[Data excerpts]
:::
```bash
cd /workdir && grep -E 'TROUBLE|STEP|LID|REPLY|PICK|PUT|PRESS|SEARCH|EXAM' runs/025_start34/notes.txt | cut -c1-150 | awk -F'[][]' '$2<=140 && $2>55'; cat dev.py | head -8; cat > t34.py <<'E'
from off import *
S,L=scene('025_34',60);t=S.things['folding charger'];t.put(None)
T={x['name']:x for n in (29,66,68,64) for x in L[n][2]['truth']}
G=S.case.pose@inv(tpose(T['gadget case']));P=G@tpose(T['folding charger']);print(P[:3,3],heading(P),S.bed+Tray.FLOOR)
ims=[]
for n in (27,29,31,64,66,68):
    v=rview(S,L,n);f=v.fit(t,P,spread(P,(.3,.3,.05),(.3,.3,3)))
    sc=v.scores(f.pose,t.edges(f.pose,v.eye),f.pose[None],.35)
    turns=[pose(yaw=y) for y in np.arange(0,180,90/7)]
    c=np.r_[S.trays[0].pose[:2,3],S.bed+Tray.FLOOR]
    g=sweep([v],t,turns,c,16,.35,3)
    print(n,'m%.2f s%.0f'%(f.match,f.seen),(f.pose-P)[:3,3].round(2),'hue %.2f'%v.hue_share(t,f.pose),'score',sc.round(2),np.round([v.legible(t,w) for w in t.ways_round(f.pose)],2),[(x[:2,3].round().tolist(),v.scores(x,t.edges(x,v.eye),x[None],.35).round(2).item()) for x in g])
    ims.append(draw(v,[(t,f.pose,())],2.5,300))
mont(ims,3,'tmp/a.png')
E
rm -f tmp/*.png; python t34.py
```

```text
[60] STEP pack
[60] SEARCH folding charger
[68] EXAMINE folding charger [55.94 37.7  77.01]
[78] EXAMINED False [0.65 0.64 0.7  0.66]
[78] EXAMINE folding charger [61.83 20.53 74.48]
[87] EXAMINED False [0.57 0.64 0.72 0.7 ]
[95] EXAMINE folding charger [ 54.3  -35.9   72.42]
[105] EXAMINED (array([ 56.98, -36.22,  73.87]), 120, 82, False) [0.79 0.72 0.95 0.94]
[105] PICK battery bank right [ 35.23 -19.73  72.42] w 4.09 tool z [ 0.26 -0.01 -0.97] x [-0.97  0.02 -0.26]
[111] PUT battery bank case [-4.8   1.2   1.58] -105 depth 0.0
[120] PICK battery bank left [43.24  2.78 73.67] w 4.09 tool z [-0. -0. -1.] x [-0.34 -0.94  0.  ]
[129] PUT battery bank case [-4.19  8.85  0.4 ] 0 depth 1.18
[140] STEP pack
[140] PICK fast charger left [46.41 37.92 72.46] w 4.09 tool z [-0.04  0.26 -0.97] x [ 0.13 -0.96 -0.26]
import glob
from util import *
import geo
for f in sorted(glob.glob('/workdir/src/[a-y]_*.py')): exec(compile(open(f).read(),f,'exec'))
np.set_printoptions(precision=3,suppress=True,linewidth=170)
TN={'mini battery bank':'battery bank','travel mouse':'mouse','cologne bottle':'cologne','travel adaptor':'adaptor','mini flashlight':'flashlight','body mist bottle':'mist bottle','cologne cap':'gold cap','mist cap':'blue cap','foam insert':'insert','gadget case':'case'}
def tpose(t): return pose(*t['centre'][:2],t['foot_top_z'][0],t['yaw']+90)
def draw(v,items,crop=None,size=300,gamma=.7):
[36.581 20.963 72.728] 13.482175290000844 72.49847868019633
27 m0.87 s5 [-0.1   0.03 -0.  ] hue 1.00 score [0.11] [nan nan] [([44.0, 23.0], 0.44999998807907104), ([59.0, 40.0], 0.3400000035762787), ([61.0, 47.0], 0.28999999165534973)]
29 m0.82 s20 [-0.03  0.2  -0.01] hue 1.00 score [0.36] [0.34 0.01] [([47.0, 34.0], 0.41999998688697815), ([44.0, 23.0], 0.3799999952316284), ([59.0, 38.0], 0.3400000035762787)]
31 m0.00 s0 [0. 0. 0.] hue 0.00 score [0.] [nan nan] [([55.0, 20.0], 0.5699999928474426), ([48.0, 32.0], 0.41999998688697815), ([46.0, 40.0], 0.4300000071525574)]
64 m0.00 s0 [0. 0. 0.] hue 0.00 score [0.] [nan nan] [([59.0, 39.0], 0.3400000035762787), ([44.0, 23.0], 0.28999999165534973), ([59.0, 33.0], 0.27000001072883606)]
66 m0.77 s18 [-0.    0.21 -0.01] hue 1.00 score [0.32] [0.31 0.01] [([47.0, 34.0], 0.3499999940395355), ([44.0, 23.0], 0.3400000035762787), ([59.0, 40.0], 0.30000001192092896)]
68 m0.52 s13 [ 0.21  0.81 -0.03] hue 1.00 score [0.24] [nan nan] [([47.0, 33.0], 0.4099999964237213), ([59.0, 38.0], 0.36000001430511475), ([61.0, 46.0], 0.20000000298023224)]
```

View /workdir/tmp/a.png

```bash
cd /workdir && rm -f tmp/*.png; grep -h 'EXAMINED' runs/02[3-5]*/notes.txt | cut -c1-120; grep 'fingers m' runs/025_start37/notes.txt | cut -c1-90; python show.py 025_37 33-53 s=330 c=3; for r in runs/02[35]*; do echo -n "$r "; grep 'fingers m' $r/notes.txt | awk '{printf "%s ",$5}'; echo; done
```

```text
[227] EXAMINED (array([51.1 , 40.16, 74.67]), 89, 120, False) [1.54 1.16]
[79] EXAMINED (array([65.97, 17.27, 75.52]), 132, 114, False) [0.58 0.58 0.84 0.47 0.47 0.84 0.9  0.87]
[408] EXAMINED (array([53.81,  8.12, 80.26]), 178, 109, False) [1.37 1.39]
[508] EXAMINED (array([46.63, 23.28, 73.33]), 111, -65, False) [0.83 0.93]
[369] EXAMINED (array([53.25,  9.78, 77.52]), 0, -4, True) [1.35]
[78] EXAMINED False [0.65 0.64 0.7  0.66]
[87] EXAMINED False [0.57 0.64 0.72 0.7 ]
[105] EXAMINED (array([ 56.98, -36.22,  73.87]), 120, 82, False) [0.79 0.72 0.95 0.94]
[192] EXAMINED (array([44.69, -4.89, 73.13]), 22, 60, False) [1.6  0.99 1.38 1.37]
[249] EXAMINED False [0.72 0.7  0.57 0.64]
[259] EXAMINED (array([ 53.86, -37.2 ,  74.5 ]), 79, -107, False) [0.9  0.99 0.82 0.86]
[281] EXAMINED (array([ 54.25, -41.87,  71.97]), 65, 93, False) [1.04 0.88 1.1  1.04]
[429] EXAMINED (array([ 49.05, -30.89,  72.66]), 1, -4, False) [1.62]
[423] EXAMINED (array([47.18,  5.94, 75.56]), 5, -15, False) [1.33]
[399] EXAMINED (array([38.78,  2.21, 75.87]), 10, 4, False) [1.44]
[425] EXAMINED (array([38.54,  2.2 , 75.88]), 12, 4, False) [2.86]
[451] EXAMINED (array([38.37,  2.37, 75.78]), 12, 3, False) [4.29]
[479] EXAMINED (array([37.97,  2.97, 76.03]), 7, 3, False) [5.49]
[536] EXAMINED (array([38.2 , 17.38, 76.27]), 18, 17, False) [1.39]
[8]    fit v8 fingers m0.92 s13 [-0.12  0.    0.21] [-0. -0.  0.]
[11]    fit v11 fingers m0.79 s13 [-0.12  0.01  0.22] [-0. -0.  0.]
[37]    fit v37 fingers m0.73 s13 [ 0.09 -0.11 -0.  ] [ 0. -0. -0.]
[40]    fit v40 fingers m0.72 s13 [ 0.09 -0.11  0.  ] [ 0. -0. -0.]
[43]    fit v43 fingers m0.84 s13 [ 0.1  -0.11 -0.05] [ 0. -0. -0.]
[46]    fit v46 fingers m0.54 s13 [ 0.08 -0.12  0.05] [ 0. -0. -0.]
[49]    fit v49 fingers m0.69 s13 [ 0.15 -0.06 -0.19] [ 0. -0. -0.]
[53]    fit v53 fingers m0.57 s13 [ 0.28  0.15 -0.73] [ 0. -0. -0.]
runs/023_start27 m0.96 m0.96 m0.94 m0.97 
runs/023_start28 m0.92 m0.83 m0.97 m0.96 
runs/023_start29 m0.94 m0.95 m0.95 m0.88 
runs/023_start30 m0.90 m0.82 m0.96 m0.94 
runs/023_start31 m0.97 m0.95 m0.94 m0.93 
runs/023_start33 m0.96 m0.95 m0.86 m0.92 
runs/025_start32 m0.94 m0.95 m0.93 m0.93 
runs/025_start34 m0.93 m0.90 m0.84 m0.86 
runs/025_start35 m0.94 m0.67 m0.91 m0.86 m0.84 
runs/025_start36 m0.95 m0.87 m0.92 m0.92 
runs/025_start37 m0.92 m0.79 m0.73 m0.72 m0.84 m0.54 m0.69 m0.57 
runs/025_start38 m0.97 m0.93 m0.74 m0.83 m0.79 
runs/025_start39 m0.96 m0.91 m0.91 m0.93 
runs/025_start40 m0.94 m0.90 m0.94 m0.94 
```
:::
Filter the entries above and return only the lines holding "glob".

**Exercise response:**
import glob
for f in sorted(glob.glob('/workdir/src/[a-y]_*.py')): exec(compile(open(f).read(),f,'exec'))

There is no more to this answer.